Нет, я не отрицаю заслуг социалистического строительства, главная из которых — это созидательная конкуренция общественных благ с западными странами. Благодаря такой конкуренции в западных странах жить стало лучше. Мы ещё недооценили значение советской культуры городского строительства и планирования, которое тоже оставит свой след. Проблема в том, что этому сопутствовало упрощение, деградация во многих других областях. Резонансное усиление в некоторых — и провал повсюду.

Но и это — не суть; я пишу это совсем не чтобы опять поделиться сантиментом о трагедии русского народа и болью о том, что её не исправить, погибших не вернуть. Всё, конечно, гораздо сложнее было и есть.

Главное для меня — проверять, не попал ли я в ловушку. Не творю ли я оборотней? Ну, например, через распредмечивание людей, потому что люди как есть — не нужны моему методу, мне достаточно нервно-психического субстрата и остатков функции речи, всё остальное пойму я, более развитый, великий проектировщик таких движух. Не строю ли я новой экспертной системы, объясняющей всё и вся? Не отыгрываю ли я философией своей — этой сосущей пустоты, разлившейся в подсознании после российских бед двадцатого века?

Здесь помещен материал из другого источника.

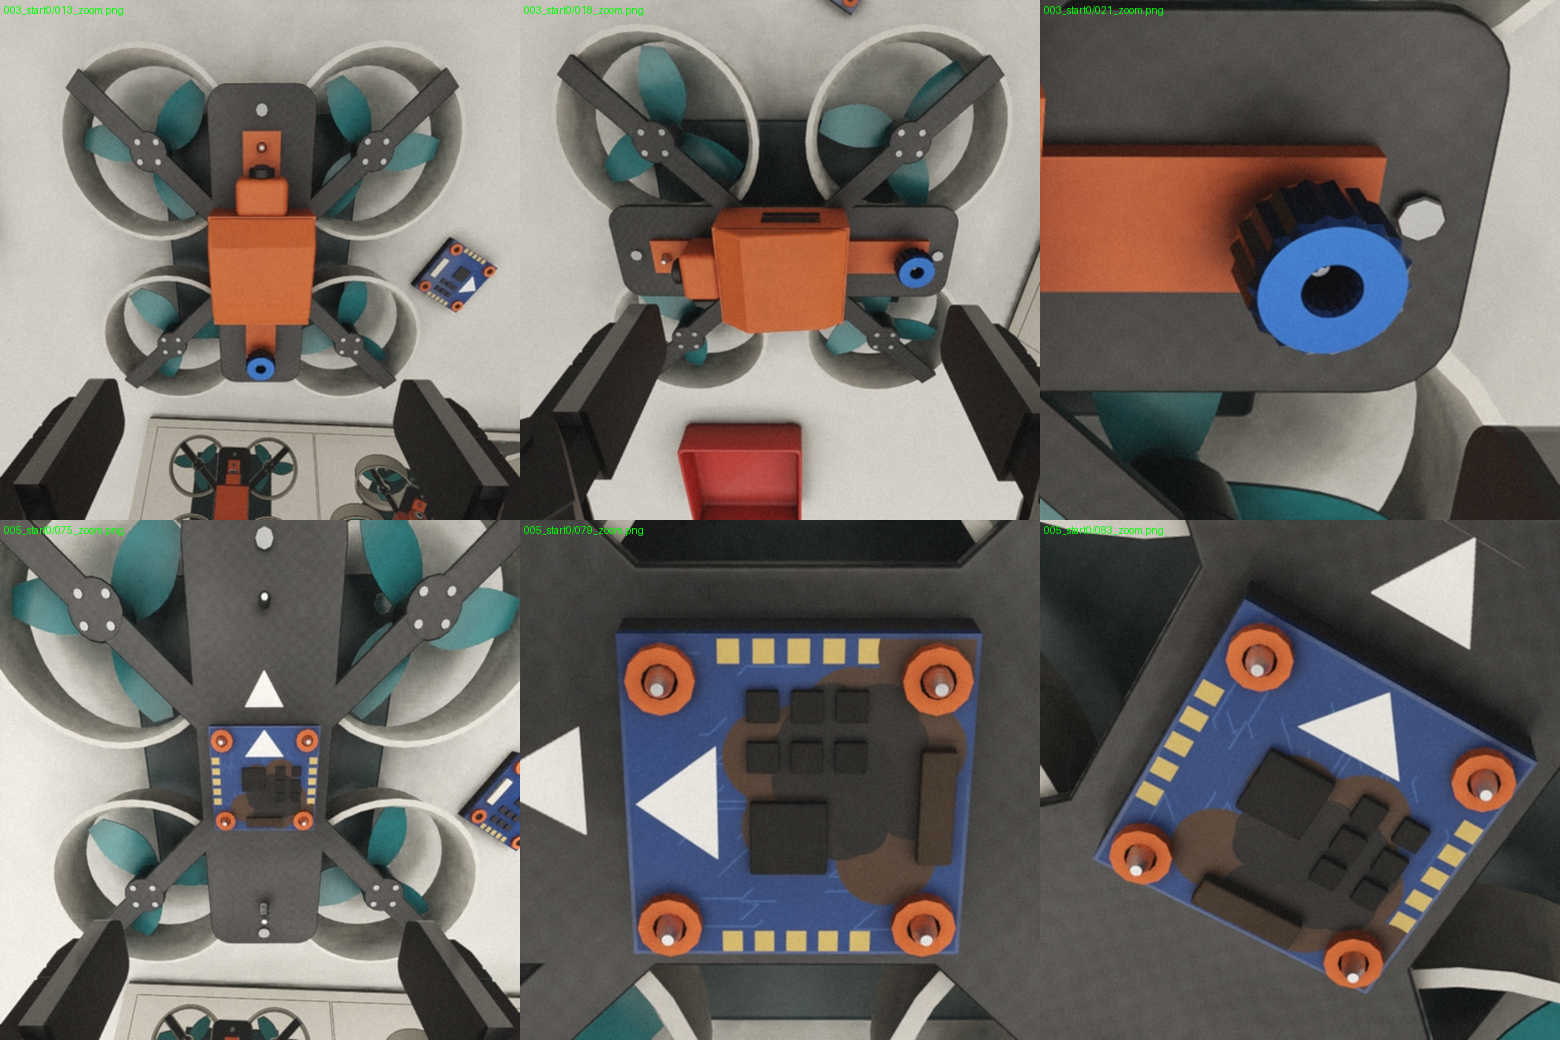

Пора уже вернуться к любви, не требующей ни жертв, ни разрушений.

И философия умствования, и философия преображения, в разных формах — фантастики, космизма, эзотерики, бороды, — спасли многих от абсурдности единственно верного учения и последствий следования ему. Это были необходимые этапы для российской философии, для людей, ищущих развития, голодных по сложности культуры, чувствующих невозможность, бесчеловечность общества выживших после пожара мировой революции и мировых войн. Я очень благодарен! Но я ищу новую философию целостности и любви.